Juntos en el camino: Palabras semanales del Arzobispo Hebda
Hoy, la Iglesia universal celebra a nuestra Santísima Madre bajo el título de Nuestra Señora de los Dolores. De niño, me resultaba confuso que se pudiera reconocer a Nuestra Señora bajo tantos títulos. Recuerdo haberle preguntado a mi madre si Nuestra Señora de la Misericordia y Nuestra Señora de Loreto eran primas.
De todos sus títulos, Nuestra Señora de los Dolores es sin duda uno de los más sombríos. Y, sin embargo, es uno de los más populares, especialmente en aquellas partes de la Iglesia que han sufrido mucho. Es la patrona nacional, por ejemplo, de Eslovaquia. Quizá por eso siempre la he asociado con Europa del Este, pero durante los años que viví en Roma descubrí que Nuestra Señora de los Dolores también era una de las favoritas de los italianos; basta pensar en la famosa estatua de Miguel Ángel de la madre afligida, la Piedad en la Basílica de San Pedro.

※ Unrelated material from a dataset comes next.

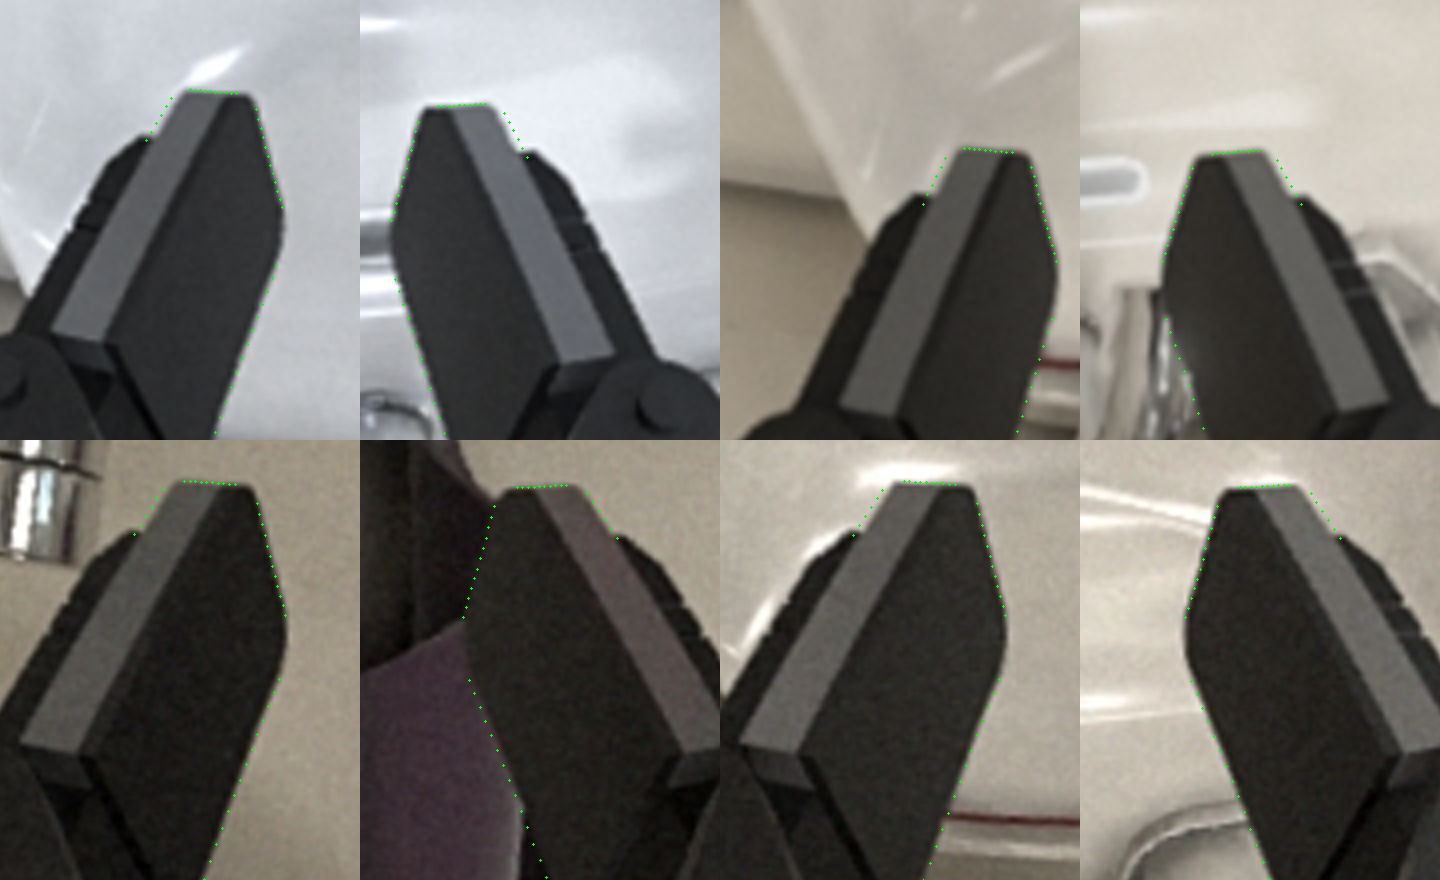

Existe una leyenda urbana eclesiástica que cuenta que, después de que la Diócesis de Greensburg se separara de Pittsburgh, el nuevo obispo decidió que intentaría atraer a algunos habitantes de Pittsburgh al otro lado de la frontera construyendo una hermosa iglesia nueva justo en su lado del límite y dedicándola a la “Madre de los Dolores”. El obispo de Pittsburgh, que no quería quedarse atrás, estableció una parroquia justo en su lado de la misma frontera y la dedicó a “Nuestra Señora de la Alegría”, pensando que la gente siempre elegiría la “alegría”. Su intuición, normalmente acertada, se equivocó en este caso. La Madre de los Dolores sigue siendo la parroquia más grande. En medio de los sufrimientos que todos experimentamos, la imagen de una madre que conoció el sufrimiento y ahora comparte nuestro sufrimiento es infaliblemente atractiva.
Desde los primeros días de la Iglesia, los seguidores de Jesús se han beneficiado de su meditación sobre los sufrimientos padecidos por María. Los Padres Servitas, en particular, popularizaron un ejercicio espiritual conocido en todo el mundo como la “devoción de los Siete Dolores”, que lleva a los católicos a meditar sobre siete momentos concretos de dolor en la vida de María. El mes de septiembre está dedicado a esta devoción.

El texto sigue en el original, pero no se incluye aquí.